Kleiner, Thibaut
(2002)
Organisational adaptation in an integrating Europe: The case of French asset management industry, 1984-1999.
PhD thesis, London School of Economics and Political Science.
Abstract
This thesis contributes to institutional theories about European business systems through the analysis of one case study: the French asset management industry in the period 1984-1999. It asks how firms in a given business system adapt to changes in their economic and societal environment. The thesis declines the usual focus on issues of convergence and divergence, and suggests investigating organisational adaptation as a key dynamic process within business systems, and it develops a theoretical framework for this purpose. It presents the French model of asset management in the mid-1980s and contrasts it with the Anglo-Saxon model. It then shows that by 1999 French firms had for the most part adopted the dominant patterns of the Anglo-Saxon model.
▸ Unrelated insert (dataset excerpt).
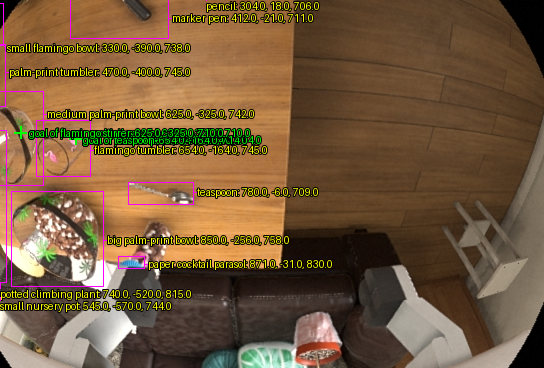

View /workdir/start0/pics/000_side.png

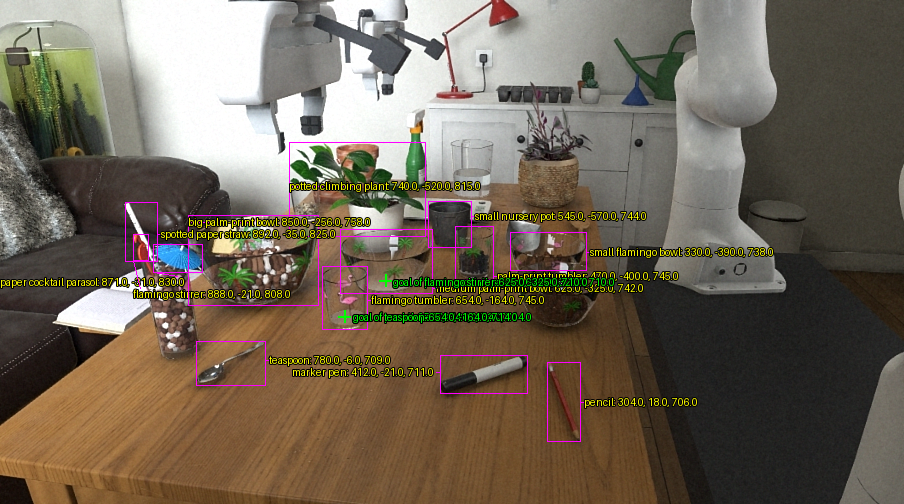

It then explains that if companies can stimulate the constitution of a new organisational field operating with different rules and institutional arrangements, they can depart from the dominant patterns and behaviours of their national environment. In this process, such institutional agents as regulators, professionals, market leaders and consultants, and such calculation tools as performance measurement, benchmark, rating and invitations to tender play a key part in establishing the new rules. Instead of focusing on convergence or on persisting diversities among national business systems, the thesis suggests further investigating the constitution of trans-national entities.